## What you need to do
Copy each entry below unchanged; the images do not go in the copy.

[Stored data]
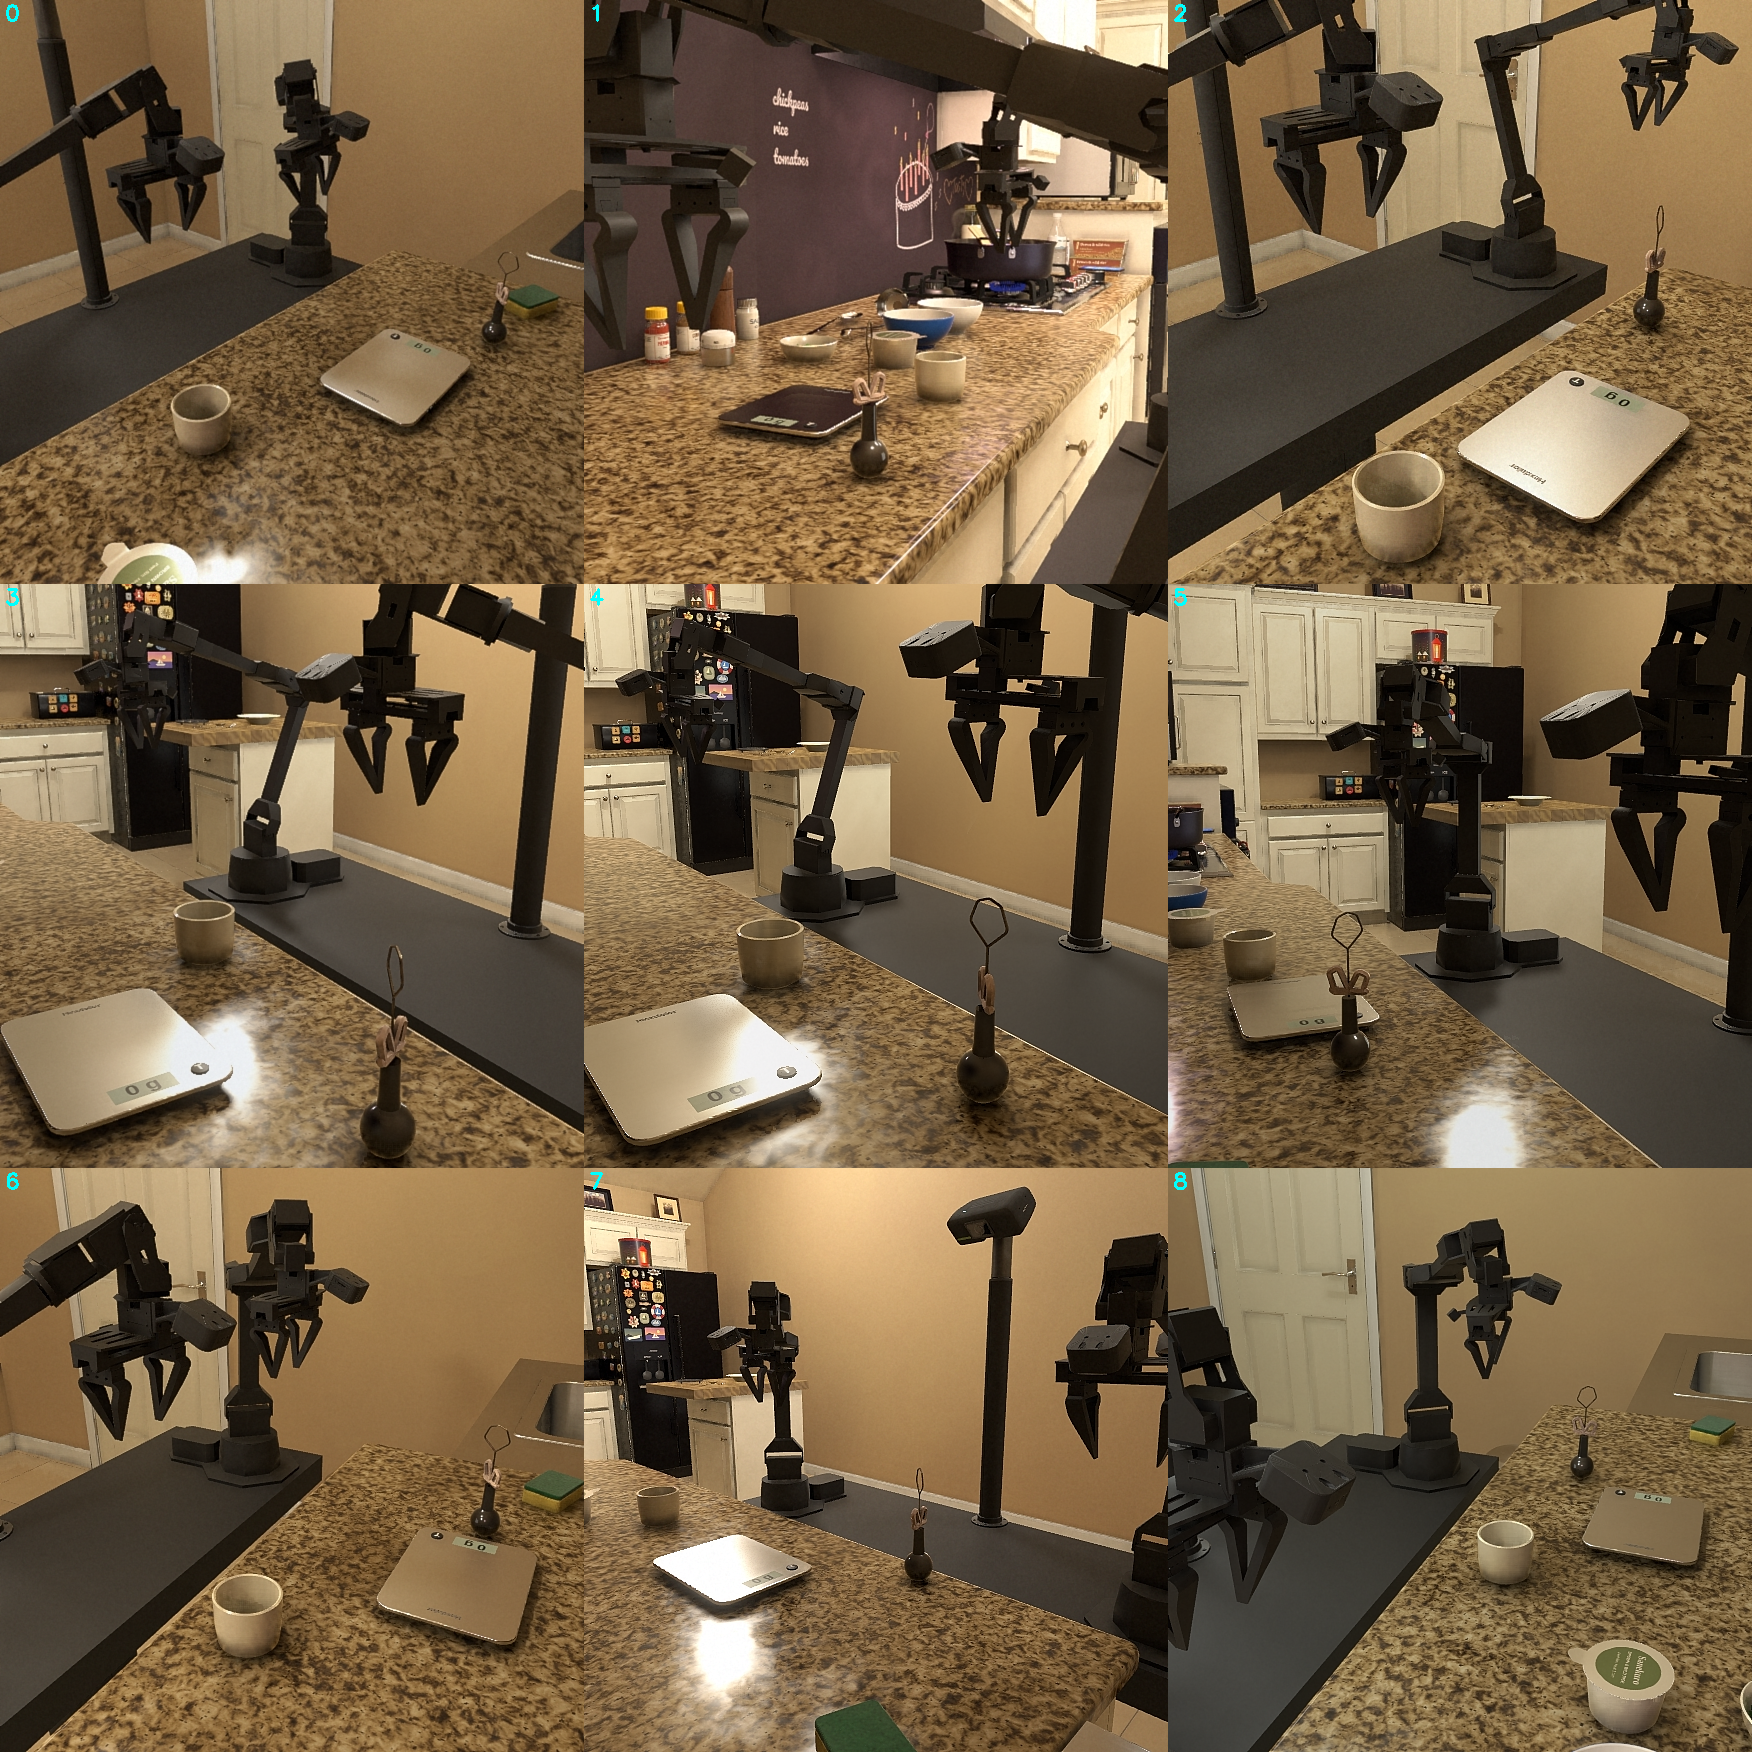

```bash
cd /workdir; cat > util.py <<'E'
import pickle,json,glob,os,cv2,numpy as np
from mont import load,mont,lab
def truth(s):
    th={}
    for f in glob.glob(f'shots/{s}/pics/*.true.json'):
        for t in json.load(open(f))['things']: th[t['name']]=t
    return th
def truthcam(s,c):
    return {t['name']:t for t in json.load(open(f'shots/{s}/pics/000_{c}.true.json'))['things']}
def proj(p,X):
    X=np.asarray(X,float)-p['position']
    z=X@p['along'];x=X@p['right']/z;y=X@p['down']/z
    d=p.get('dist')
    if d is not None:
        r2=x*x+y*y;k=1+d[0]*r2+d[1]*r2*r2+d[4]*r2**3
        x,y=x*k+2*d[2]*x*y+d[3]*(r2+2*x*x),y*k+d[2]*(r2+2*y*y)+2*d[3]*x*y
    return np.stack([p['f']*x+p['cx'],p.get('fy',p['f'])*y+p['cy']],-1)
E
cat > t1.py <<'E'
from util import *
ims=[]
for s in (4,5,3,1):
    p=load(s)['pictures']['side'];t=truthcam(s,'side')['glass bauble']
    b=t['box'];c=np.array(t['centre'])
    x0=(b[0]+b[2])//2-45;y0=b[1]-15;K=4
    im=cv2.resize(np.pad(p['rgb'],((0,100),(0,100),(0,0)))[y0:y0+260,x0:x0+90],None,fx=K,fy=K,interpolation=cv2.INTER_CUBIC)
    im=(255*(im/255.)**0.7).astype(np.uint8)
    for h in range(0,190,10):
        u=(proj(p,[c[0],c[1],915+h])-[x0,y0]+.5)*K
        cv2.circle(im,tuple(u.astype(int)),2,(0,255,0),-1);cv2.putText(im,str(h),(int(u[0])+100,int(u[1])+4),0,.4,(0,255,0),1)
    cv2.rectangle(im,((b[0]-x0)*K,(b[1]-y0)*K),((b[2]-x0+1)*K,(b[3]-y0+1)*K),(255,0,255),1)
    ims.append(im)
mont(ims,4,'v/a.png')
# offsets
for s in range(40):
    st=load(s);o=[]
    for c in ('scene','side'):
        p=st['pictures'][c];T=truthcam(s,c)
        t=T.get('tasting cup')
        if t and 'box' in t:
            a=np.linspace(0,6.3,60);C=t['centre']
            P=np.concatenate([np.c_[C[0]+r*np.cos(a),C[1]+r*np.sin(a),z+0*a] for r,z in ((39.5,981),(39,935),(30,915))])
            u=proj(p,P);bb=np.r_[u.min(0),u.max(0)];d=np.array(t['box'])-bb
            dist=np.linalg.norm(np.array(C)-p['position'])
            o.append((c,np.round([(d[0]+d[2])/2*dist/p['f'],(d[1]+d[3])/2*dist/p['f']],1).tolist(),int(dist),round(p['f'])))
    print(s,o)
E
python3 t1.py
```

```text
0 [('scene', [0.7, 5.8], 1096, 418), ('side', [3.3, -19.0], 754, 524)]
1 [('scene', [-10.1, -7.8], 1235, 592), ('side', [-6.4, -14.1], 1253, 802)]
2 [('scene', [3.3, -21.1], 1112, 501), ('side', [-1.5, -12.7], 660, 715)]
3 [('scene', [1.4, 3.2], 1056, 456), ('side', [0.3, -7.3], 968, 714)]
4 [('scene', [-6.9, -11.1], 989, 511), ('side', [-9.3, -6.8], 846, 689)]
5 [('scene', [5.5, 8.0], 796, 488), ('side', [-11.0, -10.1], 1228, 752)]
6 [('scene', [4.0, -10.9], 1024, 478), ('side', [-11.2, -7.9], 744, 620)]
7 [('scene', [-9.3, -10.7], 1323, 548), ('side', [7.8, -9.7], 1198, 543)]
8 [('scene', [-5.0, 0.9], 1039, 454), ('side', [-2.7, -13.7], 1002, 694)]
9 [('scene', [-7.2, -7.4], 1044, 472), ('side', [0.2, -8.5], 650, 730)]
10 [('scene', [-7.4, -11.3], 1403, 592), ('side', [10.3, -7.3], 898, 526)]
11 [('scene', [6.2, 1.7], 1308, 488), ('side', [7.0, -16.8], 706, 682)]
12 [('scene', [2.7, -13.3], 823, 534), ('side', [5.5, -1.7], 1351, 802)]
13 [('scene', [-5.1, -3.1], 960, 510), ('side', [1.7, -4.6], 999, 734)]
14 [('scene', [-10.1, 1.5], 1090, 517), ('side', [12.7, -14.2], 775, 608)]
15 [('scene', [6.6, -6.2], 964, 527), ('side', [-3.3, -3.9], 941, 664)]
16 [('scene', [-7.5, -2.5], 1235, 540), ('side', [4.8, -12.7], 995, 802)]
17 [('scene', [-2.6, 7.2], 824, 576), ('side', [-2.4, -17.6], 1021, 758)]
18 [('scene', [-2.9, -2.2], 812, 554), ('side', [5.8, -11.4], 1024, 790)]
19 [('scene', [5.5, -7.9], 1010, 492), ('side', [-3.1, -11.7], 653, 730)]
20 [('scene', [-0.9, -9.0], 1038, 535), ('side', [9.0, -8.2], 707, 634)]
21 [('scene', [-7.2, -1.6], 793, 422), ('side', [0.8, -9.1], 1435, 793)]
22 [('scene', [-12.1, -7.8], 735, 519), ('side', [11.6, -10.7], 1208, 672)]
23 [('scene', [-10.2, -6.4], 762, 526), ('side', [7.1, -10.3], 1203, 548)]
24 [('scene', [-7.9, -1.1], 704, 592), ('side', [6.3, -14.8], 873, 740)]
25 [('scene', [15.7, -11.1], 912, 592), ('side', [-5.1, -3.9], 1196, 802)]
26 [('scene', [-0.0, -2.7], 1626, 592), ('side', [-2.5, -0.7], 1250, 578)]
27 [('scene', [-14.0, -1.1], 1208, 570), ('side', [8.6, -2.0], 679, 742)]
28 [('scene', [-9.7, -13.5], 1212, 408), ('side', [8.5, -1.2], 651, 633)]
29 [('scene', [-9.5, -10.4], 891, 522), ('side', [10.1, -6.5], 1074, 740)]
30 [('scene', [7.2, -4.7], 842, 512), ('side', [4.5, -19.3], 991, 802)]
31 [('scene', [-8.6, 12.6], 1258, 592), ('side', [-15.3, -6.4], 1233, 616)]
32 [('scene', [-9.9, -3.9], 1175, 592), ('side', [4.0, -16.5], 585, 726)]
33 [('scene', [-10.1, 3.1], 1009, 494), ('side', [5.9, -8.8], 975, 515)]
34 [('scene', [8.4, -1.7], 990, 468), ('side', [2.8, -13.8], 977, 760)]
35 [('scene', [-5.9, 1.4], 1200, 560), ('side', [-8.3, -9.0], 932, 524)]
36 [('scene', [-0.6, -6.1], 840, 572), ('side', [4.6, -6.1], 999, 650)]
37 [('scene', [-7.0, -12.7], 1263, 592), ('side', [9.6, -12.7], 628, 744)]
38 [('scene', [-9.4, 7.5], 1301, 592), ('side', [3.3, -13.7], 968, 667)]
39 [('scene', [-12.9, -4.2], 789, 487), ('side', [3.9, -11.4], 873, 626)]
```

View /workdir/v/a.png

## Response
```bash
cd /workdir; cat > util.py <<'E'
import pickle,json,glob,os,cv2,numpy as np
from mont import load,mont,lab
def truth(s):
    th={}
    for f in glob.glob(f'shots/{s}/pics/*.true.json'):
        for t in json.load(open(f))['things']: th[t['name']]=t
    return th
def truthcam(s,c):
    return {t['name']:t for t in json.load(open(f'shots/{s}/pics/000_{c}.true.json'))['things']}
def proj(p,X):
    X=np.asarray(X,float)-p['position']
    z=X@p['along'];x=X@p['right']/z;y=X@p['down']/z
    d=p.get('dist')
    if d is not None:
        r2=x*x+y*y;k=1+d[0]*r2+d[1]*r2*r2+d[4]*r2**3
        x,y=x*k+2*d[2]*x*y+d[3]*(r2+2*x*x),y*k+d[2]*(r2+2*y*y)+2*d[3]*x*y
    return np.stack([p['f']*x+p['cx'],p.get('fy',p['f'])*y+p['cy']],-1)
E
cat > t1.py <<'E'
from util import *
ims=[]
for s in (4,5,3,1):
    p=load(s)['pictures']['side'];t=truthcam(s,'side')['glass bauble']
    b=t['box'];c=np.array(t['centre'])
    x0=(b[0]+b[2])//2-45;y0=b[1]-15;K=4
    im=cv2.resize(np.pad(p['rgb'],((0,100),(0,100),(0,0)))[y0:y0+260,x0:x0+90],None,fx=K,fy=K,interpolation=cv2.INTER_CUBIC)
    im=(255*(im/255.)**0.7).astype(np.uint8)
    for h in range(0,190,10):
        u=(proj(p,[c[0],c[1],915+h])-[x0,y0]+.5)*K
        cv2.circle(im,tuple(u.astype(int)),2,(0,255,0),-1);cv2.putText(im,str(h),(int(u[0])+100,int(u[1])+4),0,.4,(0,255,0),1)
    cv2.rectangle(im,((b[0]-x0)*K,(b[1]-y0)*K),((b[2]-x0+1)*K,(b[3]-y0+1)*K),(255,0,255),1)
    ims.append(im)
mont(ims,4,'v/a.png')
# offsets
for s in range(40):
    st=load(s);o=[]
    for c in ('scene','side'):
        p=st['pictures'][c];T=truthcam(s,c)
        t=T.get('tasting cup')
        if t and 'box' in t:
            a=np.linspace(0,6.3,60);C=t['centre']
            P=np.concatenate([np.c_[C[0]+r*np.cos(a),C[1]+r*np.sin(a),z+0*a] for r,z in ((39.5,981),(39,935),(30,915))])
            u=proj(p,P);bb=np.r_[u.min(0),u.max(0)];d=np.array(t['box'])-bb
            dist=np.linalg.norm(np.array(C)-p['position'])
            o.append((c,np.round([(d[0]+d[2])/2*dist/p['f'],(d[1]+d[3])/2*dist/p['f']],1).tolist(),int(dist),round(p['f'])))
    print(s,o)
E
python3 t1.py
```

```text
0 [('scene', [0.7, 5.8], 1096, 418), ('side', [3.3, -19.0], 754, 524)]
1 [('scene', [-10.1, -7.8], 1235, 592), ('side', [-6.4, -14.1], 1253, 802)]
2 [('scene', [3.3, -21.1], 1112, 501), ('side', [-1.5, -12.7], 660, 715)]
3 [('scene', [1.4, 3.2], 1056, 456), ('side', [0.3, -7.3], 968, 714)]
4 [('scene', [-6.9, -11.1], 989, 511), ('side', [-9.3, -6.8], 846, 689)]
5 [('scene', [5.5, 8.0], 796, 488), ('side', [-11.0, -10.1], 1228, 752)]
6 [('scene', [4.0, -10.9], 1024, 478), ('side', [-11.2, -7.9], 744, 620)]
7 [('scene', [-9.3, -10.7], 1323, 548), ('side', [7.8, -9.7], 1198, 543)]
8 [('scene', [-5.0, 0.9], 1039, 454), ('side', [-2.7, -13.7], 1002, 694)]
9 [('scene', [-7.2, -7.4], 1044, 472), ('side', [0.2, -8.5], 650, 730)]
10 [('scene', [-7.4, -11.3], 1403, 592), ('side', [10.3, -7.3], 898, 526)]
11 [('scene', [6.2, 1.7], 1308, 488), ('side', [7.0, -16.8], 706, 682)]
12 [('scene', [2.7, -13.3], 823, 534), ('side', [5.5, -1.7], 1351, 802)]
13 [('scene', [-5.1, -3.1], 960, 510), ('side', [1.7, -4.6], 999, 734)]
14 [('scene', [-10.1, 1.5], 1090, 517), ('side', [12.7, -14.2], 775, 608)]
15 [('scene', [6.6, -6.2], 964, 527), ('side', [-3.3, -3.9], 941, 664)]
16 [('scene', [-7.5, -2.5], 1235, 540), ('side', [4.8, -12.7], 995, 802)]
17 [('scene', [-2.6, 7.2], 824, 576), ('side', [-2.4, -17.6], 1021, 758)]
18 [('scene', [-2.9, -2.2], 812, 554), ('side', [5.8, -11.4], 1024, 790)]
19 [('scene', [5.5, -7.9], 1010, 492), ('side', [-3.1, -11.7], 653, 730)]
20 [('scene', [-0.9, -9.0], 1038, 535), ('side', [9.0, -8.2], 707, 634)]
21 [('scene', [-7.2, -1.6], 793, 422), ('side', [0.8, -9.1], 1435, 793)]
22 [('scene', [-12.1, -7.8], 735, 519), ('side', [11.6, -10.7], 1208, 672)]
23 [('scene', [-10.2, -6.4], 762, 526), ('side', [7.1, -10.3], 1203, 548)]
24 [('scene', [-7.9, -1.1], 704, 592), ('side', [6.3, -14.8], 873, 740)]
25 [('scene', [15.7, -11.1], 912, 592), ('side', [-5.1, -3.9], 1196, 802)]
26 [('scene', [-0.0, -2.7], 1626, 592), ('side', [-2.5, -0.7], 1250, 578)]
27 [('scene', [-14.0, -1.1], 1208, 570), ('side', [8.6, -2.0], 679, 742)]
28 [('scene', [-9.7, -13.5], 1212, 408), ('side', [8.5, -1.2], 651, 633)]
29 [('scene', [-9.5, -10.4], 891, 522), ('side', [10.1, -6.5], 1074, 740)]
30 [('scene', [7.2, -4.7], 842, 512), ('side', [4.5, -19.3], 991, 802)]
31 [('scene', [-8.6, 12.6], 1258, 592), ('side', [-15.3, -6.4], 1233, 616)]
32 [('scene', [-9.9, -3.9], 1175, 592), ('side', [4.0, -16.5], 585, 726)]
33 [('scene', [-10.1, 3.1], 1009, 494), ('side', [5.9, -8.8], 975, 515)]
34 [('scene', [8.4, -1.7], 990, 468), ('side', [2.8, -13.8], 977, 760)]
35 [('scene', [-5.9, 1.4], 1200, 560), ('side', [-8.3, -9.0], 932, 524)]
36 [('scene', [-0.6, -6.1], 840, 572), ('side', [4.6, -6.1], 999, 650)]
37 [('scene', [-7.0, -12.7], 1263, 592), ('side', [9.6, -12.7], 628, 744)]
38 [('scene', [-9.4, 7.5], 1301, 592), ('side', [3.3, -13.7], 968, 667)]
39 [('scene', [-12.9, -4.2], 789, 487), ('side', [3.9, -11.4], 873, 626)]
```

View /workdir/v/a.png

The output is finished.